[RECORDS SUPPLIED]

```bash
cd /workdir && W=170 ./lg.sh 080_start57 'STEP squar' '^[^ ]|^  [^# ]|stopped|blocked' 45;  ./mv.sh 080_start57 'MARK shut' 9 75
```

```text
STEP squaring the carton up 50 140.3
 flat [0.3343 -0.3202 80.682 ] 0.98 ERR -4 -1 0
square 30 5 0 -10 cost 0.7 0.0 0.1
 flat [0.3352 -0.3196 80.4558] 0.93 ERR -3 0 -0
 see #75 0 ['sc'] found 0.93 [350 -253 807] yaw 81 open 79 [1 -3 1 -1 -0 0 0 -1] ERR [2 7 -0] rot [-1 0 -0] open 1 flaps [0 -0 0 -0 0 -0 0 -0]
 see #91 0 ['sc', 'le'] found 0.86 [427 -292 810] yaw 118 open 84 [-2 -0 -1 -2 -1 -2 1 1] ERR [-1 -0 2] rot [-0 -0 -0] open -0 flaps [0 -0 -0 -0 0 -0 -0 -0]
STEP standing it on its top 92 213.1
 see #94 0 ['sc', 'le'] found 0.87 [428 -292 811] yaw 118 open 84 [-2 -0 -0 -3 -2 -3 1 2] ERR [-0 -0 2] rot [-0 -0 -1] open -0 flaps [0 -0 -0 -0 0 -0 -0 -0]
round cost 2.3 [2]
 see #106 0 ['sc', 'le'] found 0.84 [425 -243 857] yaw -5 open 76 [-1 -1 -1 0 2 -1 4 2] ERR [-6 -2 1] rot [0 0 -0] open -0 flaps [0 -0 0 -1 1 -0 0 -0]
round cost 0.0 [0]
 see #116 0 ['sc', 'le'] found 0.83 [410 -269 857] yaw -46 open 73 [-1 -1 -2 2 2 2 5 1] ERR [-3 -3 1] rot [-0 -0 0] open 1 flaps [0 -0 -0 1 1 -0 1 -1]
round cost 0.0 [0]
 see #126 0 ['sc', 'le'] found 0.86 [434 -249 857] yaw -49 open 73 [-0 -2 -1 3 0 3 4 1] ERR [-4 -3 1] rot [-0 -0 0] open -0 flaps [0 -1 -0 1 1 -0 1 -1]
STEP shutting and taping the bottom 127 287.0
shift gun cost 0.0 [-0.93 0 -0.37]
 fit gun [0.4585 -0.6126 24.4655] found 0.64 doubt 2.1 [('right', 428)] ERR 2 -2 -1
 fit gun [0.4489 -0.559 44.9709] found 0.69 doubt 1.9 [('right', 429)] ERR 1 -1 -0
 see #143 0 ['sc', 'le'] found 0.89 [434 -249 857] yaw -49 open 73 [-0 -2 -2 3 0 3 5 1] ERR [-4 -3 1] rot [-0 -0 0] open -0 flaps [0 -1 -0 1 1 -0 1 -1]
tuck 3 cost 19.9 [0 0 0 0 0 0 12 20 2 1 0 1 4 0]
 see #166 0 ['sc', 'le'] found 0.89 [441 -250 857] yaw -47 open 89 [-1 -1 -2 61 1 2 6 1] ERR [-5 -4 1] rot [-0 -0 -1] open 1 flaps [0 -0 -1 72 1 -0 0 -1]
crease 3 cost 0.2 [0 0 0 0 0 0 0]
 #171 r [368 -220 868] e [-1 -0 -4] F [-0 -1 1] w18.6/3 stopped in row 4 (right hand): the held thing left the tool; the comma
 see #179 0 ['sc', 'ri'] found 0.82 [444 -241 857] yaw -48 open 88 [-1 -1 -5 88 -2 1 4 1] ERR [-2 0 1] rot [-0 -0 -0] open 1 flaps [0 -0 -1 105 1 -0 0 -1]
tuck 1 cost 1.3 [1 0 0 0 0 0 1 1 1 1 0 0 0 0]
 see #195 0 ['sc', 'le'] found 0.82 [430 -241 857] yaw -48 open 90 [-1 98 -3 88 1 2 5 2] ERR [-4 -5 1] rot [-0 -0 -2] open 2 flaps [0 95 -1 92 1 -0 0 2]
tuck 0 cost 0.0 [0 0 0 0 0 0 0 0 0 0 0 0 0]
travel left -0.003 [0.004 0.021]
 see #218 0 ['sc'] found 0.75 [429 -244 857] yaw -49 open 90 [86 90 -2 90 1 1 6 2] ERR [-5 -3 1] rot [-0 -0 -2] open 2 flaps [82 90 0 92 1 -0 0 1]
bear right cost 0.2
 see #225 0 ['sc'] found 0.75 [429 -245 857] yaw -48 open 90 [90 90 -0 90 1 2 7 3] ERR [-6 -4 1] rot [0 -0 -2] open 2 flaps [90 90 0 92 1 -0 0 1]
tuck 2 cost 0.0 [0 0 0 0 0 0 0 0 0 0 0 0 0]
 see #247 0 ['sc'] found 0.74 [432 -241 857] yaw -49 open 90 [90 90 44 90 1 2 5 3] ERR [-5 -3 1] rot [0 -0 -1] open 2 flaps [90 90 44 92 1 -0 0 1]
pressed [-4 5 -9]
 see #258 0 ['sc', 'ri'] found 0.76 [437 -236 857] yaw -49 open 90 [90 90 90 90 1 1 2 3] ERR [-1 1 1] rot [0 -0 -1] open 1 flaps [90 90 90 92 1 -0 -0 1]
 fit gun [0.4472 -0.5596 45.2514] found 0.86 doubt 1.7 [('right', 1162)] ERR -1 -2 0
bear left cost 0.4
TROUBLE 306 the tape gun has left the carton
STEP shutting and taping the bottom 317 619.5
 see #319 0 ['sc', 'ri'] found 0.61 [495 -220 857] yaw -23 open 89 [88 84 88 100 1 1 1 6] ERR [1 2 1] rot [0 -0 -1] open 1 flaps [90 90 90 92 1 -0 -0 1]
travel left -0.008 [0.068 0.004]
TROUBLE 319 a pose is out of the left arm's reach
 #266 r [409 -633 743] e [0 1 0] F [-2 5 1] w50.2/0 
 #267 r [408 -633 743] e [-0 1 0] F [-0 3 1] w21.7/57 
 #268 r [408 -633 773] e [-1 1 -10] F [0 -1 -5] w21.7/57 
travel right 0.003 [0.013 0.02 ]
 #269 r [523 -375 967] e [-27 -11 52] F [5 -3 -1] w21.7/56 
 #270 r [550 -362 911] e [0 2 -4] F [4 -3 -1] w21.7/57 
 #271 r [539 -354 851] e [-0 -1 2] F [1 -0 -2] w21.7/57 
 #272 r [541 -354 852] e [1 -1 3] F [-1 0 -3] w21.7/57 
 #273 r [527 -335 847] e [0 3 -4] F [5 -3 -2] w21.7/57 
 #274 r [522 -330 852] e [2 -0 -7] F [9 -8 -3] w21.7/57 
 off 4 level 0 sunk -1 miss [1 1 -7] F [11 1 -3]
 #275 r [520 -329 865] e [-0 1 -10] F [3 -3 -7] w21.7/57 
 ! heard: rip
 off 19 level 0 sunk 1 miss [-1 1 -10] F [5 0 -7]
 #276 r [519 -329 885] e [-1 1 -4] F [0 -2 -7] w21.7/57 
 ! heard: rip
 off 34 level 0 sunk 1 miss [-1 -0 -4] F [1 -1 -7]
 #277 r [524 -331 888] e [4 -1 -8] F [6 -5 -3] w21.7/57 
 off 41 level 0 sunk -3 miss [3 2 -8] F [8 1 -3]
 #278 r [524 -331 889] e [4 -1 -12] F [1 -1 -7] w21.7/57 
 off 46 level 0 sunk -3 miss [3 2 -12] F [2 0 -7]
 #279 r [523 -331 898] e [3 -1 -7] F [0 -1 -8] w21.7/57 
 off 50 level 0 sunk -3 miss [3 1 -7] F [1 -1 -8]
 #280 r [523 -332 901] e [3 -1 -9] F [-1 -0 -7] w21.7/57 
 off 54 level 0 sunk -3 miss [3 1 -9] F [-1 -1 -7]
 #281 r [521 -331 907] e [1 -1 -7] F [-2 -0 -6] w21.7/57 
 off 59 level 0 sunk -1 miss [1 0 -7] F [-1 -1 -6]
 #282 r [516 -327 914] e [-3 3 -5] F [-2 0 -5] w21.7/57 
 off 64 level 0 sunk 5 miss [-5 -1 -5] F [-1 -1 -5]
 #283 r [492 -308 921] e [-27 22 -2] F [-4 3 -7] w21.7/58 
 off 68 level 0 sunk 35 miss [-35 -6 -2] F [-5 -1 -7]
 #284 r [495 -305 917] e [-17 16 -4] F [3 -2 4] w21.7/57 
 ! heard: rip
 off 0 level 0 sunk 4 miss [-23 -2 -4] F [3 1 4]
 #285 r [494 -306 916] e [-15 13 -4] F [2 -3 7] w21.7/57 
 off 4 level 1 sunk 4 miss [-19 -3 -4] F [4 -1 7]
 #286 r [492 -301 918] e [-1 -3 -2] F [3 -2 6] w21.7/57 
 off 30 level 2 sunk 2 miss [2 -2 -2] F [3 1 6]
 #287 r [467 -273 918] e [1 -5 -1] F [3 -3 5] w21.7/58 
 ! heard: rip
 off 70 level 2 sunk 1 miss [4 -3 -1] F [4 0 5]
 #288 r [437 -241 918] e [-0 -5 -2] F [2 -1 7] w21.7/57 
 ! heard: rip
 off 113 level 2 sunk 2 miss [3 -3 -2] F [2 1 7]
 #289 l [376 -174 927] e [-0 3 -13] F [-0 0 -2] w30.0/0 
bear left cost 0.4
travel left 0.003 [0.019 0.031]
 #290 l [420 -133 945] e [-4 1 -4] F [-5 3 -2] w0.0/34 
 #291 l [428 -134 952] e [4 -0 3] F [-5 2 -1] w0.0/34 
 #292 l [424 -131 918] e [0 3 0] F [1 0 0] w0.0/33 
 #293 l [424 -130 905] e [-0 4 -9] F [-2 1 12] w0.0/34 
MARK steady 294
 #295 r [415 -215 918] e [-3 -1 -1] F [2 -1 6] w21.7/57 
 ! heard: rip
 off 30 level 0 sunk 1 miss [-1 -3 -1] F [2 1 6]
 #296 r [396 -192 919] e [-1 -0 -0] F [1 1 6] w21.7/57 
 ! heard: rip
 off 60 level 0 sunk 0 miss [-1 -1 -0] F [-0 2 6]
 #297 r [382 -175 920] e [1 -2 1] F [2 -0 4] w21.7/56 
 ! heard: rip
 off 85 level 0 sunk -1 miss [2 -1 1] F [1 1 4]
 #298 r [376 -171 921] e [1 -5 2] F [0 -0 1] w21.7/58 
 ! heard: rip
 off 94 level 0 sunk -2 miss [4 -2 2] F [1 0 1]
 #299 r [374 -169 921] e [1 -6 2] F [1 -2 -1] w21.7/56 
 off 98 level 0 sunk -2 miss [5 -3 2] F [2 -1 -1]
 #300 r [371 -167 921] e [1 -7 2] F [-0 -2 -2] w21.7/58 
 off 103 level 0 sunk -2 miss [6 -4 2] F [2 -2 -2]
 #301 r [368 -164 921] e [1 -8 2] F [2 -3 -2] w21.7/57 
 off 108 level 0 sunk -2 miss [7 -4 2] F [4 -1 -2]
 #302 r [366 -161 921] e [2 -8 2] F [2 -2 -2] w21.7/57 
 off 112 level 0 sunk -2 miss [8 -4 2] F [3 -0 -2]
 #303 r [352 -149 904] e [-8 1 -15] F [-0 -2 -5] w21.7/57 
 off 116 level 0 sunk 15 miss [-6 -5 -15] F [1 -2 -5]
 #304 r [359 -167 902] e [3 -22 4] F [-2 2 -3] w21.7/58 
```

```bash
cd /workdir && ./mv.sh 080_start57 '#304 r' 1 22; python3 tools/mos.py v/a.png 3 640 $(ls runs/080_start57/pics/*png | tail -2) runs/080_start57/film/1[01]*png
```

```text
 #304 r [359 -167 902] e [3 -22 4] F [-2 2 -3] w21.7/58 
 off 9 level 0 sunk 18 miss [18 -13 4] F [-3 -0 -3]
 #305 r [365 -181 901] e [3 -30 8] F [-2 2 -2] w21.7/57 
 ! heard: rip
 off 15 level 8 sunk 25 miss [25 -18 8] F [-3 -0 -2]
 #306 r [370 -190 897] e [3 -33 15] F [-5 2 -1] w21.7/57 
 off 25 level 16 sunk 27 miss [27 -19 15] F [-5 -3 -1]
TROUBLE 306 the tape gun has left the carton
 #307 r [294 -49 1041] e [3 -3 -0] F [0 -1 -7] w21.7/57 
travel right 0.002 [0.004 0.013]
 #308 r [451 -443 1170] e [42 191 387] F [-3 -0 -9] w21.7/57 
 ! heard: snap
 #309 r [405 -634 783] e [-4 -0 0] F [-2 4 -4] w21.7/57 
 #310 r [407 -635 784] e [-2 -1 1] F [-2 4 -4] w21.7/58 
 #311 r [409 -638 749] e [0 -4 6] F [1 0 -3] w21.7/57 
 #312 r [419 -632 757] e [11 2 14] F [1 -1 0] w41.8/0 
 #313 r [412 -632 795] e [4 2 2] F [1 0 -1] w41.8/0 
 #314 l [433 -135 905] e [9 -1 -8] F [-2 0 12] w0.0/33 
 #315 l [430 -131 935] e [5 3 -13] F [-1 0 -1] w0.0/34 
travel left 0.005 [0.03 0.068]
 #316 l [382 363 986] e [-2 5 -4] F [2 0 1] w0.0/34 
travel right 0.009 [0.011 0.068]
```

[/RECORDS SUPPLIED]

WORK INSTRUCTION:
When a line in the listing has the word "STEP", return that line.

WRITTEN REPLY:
cd /workdir && W=170 ./lg.sh 080_start57 'STEP squar' '^[^ ]|^  [^# ]|stopped|blocked' 45;  ./mv.sh 080_start57 'MARK shut' 9 75
STEP squaring the carton up 50 140.3
STEP standing it on its top 92 213.1
STEP shutting and taping the bottom 127 287.0
STEP shutting and taping the bottom 317 619.5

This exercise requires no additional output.